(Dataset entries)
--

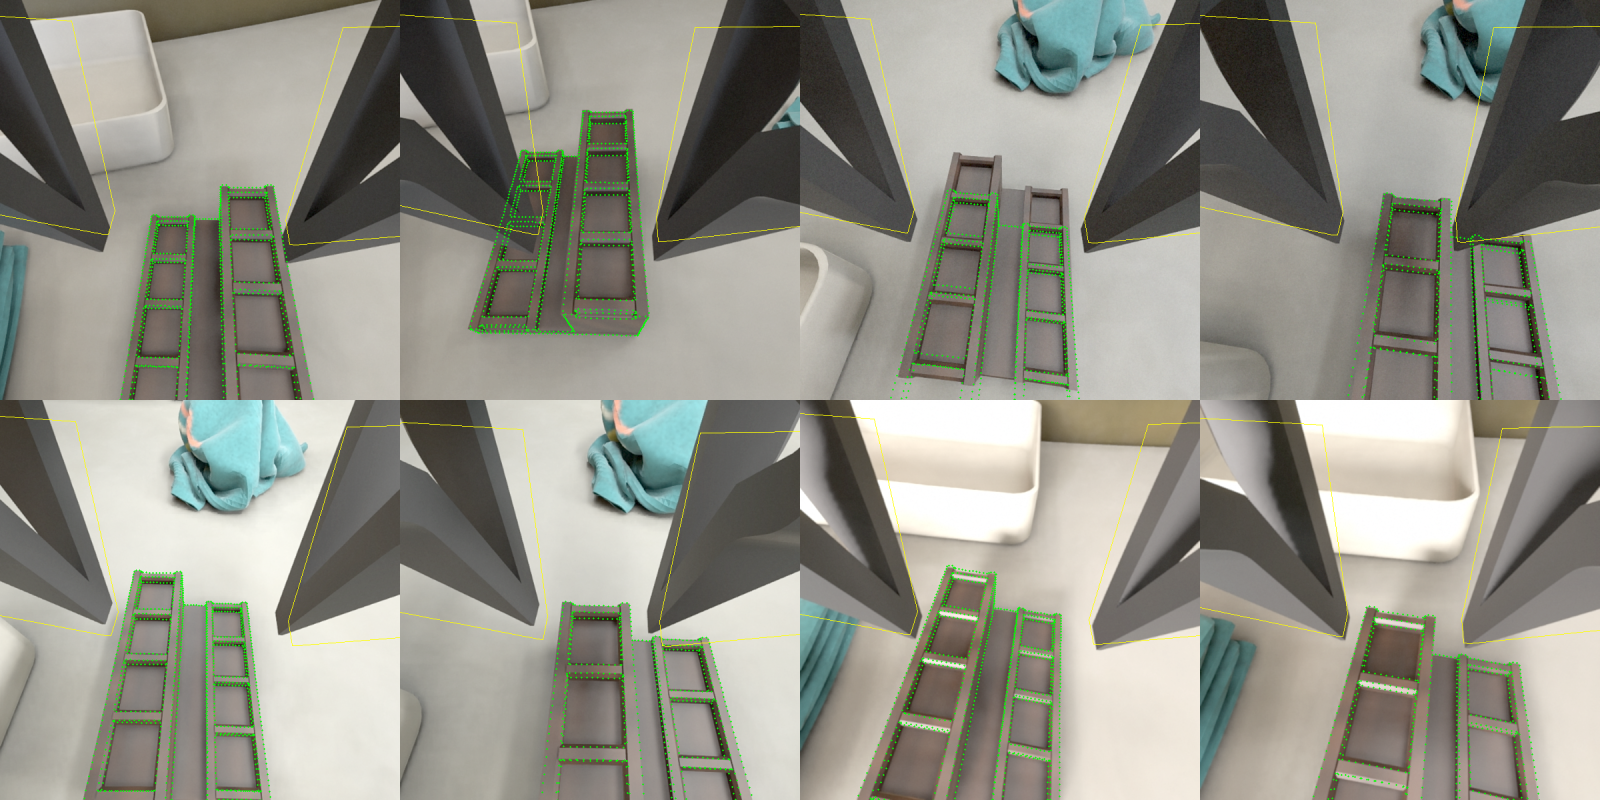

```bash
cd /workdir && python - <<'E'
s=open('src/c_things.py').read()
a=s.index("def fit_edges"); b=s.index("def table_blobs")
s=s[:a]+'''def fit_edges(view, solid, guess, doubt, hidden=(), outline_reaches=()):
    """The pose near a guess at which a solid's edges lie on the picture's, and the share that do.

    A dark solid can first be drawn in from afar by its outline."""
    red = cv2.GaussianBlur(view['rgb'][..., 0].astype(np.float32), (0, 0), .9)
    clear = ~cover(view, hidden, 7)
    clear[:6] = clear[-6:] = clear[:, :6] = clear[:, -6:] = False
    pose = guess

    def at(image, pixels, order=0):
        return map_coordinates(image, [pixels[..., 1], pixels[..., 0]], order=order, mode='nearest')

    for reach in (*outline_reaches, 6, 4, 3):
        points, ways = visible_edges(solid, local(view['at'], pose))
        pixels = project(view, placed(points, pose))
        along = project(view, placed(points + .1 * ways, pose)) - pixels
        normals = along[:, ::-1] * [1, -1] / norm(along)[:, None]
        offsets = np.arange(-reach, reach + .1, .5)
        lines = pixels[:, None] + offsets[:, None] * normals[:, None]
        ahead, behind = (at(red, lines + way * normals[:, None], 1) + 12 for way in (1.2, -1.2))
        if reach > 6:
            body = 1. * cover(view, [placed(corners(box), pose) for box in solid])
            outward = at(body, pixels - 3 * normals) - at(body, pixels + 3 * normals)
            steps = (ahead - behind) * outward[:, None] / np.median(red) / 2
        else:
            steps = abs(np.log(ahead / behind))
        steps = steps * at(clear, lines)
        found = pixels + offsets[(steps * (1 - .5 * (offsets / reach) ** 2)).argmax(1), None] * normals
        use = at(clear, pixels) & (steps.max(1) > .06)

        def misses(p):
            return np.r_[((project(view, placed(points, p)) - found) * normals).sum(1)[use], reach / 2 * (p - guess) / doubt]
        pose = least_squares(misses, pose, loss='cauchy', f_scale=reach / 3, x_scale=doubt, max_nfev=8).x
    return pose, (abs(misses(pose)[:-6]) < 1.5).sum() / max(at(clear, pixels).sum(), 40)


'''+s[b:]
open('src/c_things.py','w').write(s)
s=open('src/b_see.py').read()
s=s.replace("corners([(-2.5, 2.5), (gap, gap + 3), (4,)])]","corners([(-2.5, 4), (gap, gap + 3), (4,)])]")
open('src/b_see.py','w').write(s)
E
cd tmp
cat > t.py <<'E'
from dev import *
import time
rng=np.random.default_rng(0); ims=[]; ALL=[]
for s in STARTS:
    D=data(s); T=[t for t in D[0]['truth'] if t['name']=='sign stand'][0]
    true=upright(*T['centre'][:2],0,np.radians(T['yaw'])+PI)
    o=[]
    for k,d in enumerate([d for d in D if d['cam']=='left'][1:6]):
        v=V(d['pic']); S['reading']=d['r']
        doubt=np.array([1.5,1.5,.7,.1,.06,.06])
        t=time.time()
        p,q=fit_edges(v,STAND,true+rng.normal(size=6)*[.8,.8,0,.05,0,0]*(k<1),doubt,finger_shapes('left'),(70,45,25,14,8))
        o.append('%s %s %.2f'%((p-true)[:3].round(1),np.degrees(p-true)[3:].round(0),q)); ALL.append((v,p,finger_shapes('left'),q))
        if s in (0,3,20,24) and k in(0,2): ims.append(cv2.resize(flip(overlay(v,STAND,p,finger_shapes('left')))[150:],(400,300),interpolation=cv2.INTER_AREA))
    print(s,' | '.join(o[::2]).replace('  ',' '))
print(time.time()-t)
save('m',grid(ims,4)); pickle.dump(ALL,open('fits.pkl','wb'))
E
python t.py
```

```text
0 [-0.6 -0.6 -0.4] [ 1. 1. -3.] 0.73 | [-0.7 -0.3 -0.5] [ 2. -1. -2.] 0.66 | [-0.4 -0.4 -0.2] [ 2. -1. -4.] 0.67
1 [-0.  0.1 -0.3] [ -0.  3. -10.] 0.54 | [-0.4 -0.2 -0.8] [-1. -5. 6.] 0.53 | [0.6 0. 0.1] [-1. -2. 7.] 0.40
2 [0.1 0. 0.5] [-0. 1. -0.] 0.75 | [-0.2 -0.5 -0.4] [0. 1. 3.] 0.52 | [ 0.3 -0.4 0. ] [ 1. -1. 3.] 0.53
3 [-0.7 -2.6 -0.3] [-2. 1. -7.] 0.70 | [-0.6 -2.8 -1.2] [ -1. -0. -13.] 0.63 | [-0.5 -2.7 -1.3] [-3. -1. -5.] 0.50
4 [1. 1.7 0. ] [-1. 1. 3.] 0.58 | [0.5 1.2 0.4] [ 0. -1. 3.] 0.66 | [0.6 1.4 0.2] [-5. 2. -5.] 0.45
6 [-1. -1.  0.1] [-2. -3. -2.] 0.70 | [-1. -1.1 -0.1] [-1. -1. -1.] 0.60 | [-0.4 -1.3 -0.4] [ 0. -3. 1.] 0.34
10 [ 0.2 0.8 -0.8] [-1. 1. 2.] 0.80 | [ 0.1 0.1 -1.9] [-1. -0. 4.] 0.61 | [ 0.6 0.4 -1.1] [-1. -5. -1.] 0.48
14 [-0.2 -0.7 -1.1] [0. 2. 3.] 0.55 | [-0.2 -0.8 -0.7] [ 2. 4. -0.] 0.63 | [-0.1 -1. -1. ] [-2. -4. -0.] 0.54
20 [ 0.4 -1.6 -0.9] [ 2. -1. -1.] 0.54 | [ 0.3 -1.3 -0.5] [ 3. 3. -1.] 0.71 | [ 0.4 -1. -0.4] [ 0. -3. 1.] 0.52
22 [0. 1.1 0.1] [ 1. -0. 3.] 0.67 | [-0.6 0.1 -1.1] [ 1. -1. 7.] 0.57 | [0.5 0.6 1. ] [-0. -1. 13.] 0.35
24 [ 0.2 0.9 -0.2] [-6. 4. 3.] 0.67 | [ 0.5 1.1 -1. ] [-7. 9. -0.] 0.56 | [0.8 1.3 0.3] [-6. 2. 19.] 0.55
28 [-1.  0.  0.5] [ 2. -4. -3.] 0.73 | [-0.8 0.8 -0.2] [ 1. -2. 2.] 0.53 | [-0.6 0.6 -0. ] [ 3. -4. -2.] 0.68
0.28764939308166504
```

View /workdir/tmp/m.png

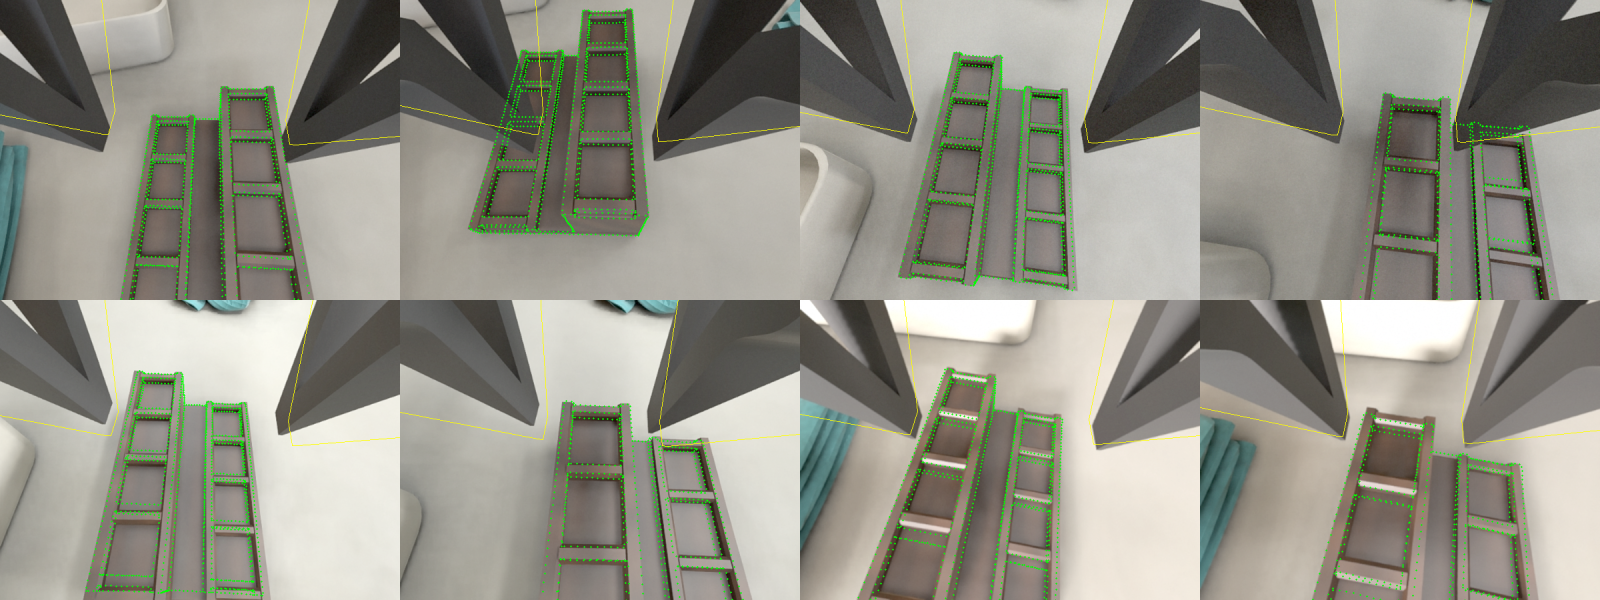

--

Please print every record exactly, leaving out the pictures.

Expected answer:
```bash
cd /workdir && python - <<'E'
s=open('src/c_things.py').read()
a=s.index("def fit_edges"); b=s.index("def table_blobs")
s=s[:a]+'''def fit_edges(view, solid, guess, doubt, hidden=(), outline_reaches=()):
    """The pose near a guess at which a solid's edges lie on the picture's, and the share that do.

    A dark solid can first be drawn in from afar by its outline."""
    red = cv2.GaussianBlur(view['rgb'][..., 0].astype(np.float32), (0, 0), .9)
    clear = ~cover(view, hidden, 7)
    clear[:6] = clear[-6:] = clear[:, :6] = clear[:, -6:] = False
    pose = guess

    def at(image, pixels, order=0):
        return map_coordinates(image, [pixels[..., 1], pixels[..., 0]], order=order, mode='nearest')

    for reach in (*outline_reaches, 6, 4, 3):
        points, ways = visible_edges(solid, local(view['at'], pose))
        pixels = project(view, placed(points, pose))
        along = project(view, placed(points + .1 * ways, pose)) - pixels
        normals = along[:, ::-1] * [1, -1] / norm(along)[:, None]
        offsets = np.arange(-reach, reach + .1, .5)
        lines = pixels[:, None] + offsets[:, None] * normals[:, None]
        ahead, behind = (at(red, lines + way * normals[:, None], 1) + 12 for way in (1.2, -1.2))
        if reach > 6:
            body = 1. * cover(view, [placed(corners(box), pose) for box in solid])
            outward = at(body, pixels - 3 * normals) - at(body, pixels + 3 * normals)
            steps = (ahead - behind) * outward[:, None] / np.median(red) / 2
        else:
            steps = abs(np.log(ahead / behind))
        steps = steps * at(clear, lines)
        found = pixels + offsets[(steps * (1 - .5 * (offsets / reach) ** 2)).argmax(1), None] * normals
        use = at(clear, pixels) & (steps.max(1) > .06)

        def misses(p):
            return np.r_[((project(view, placed(points, p)) - found) * normals).sum(1)[use], reach / 2 * (p - guess) / doubt]
        pose = least_squares(misses, pose, loss='cauchy', f_scale=reach / 3, x_scale=doubt, max_nfev=8).x
    return pose, (abs(misses(pose)[:-6]) < 1.5).sum() / max(at(clear, pixels).sum(), 40)


'''+s[b:]
open('src/c_things.py','w').write(s)
s=open('src/b_see.py').read()
s=s.replace("corners([(-2.5, 2.5), (gap, gap + 3), (4,)])]","corners([(-2.5, 4), (gap, gap + 3), (4,)])]")
open('src/b_see.py','w').write(s)
E
cd tmp
cat > t.py <<'E'
from dev import *
import time
rng=np.random.default_rng(0); ims=[]; ALL=[]
for s in STARTS:
    D=data(s); T=[t for t in D[0]['truth'] if t['name']=='sign stand'][0]
    true=upright(*T['centre'][:2],0,np.radians(T['yaw'])+PI)
    o=[]
    for k,d in enumerate([d for d in D if d['cam']=='left'][1:6]):
        v=V(d['pic']); S['reading']=d['r']
        doubt=np.array([1.5,1.5,.7,.1,.06,.06])
        t=time.time()
        p,q=fit_edges(v,STAND,true+rng.normal(size=6)*[.8,.8,0,.05,0,0]*(k<1),doubt,finger_shapes('left'),(70,45,25,14,8))
        o.append('%s %s %.2f'%((p-true)[:3].round(1),np.degrees(p-true)[3:].round(0),q)); ALL.append((v,p,finger_shapes('left'),q))
        if s in (0,3,20,24) and k in(0,2): ims.append(cv2.resize(flip(overlay(v,STAND,p,finger_shapes('left')))[150:],(400,300),interpolation=cv2.INTER_AREA))
    print(s,' | '.join(o[::2]).replace('  ',' '))
print(time.time()-t)
save('m',grid(ims,4)); pickle.dump(ALL,open('fits.pkl','wb'))
E
python t.py
```

```text
0 [-0.6 -0.6 -0.4] [ 1. 1. -3.] 0.73 | [-0.7 -0.3 -0.5] [ 2. -1. -2.] 0.66 | [-0.4 -0.4 -0.2] [ 2. -1. -4.] 0.67
1 [-0.  0.1 -0.3] [ -0.  3. -10.] 0.54 | [-0.4 -0.2 -0.8] [-1. -5. 6.] 0.53 | [0.6 0. 0.1] [-1. -2. 7.] 0.40
2 [0.1 0. 0.5] [-0. 1. -0.] 0.75 | [-0.2 -0.5 -0.4] [0. 1. 3.] 0.52 | [ 0.3 -0.4 0. ] [ 1. -1. 3.] 0.53
3 [-0.7 -2.6 -0.3] [-2. 1. -7.] 0.70 | [-0.6 -2.8 -1.2] [ -1. -0. -13.] 0.63 | [-0.5 -2.7 -1.3] [-3. -1. -5.] 0.50
4 [1. 1.7 0. ] [-1. 1. 3.] 0.58 | [0.5 1.2 0.4] [ 0. -1. 3.] 0.66 | [0.6 1.4 0.2] [-5. 2. -5.] 0.45
6 [-1. -1.  0.1] [-2. -3. -2.] 0.70 | [-1. -1.1 -0.1] [-1. -1. -1.] 0.60 | [-0.4 -1.3 -0.4] [ 0. -3. 1.] 0.34
10 [ 0.2 0.8 -0.8] [-1. 1. 2.] 0.80 | [ 0.1 0.1 -1.9] [-1. -0. 4.] 0.61 | [ 0.6 0.4 -1.1] [-1. -5. -1.] 0.48
14 [-0.2 -0.7 -1.1] [0. 2. 3.] 0.55 | [-0.2 -0.8 -0.7] [ 2. 4. -0.] 0.63 | [-0.1 -1. -1. ] [-2. -4. -0.] 0.54
20 [ 0.4 -1.6 -0.9] [ 2. -1. -1.] 0.54 | [ 0.3 -1.3 -0.5] [ 3. 3. -1.] 0.71 | [ 0.4 -1. -0.4] [ 0. -3. 1.] 0.52
22 [0. 1.1 0.1] [ 1. -0. 3.] 0.67 | [-0.6 0.1 -1.1] [ 1. -1. 7.] 0.57 | [0.5 0.6 1. ] [-0. -1. 13.] 0.35
24 [ 0.2 0.9 -0.2] [-6. 4. 3.] 0.67 | [ 0.5 1.1 -1. ] [-7. 9. -0.] 0.56 | [0.8 1.3 0.3] [-6. 2. 19.] 0.55
28 [-1.  0.  0.5] [ 2. -4. -3.] 0.73 | [-0.8 0.8 -0.2] [ 1. -2. 2.] 0.53 | [-0.6 0.6 -0. ] [ 3. -4. -2.] 0.68
0.28764939308166504
```

View /workdir/tmp/m.png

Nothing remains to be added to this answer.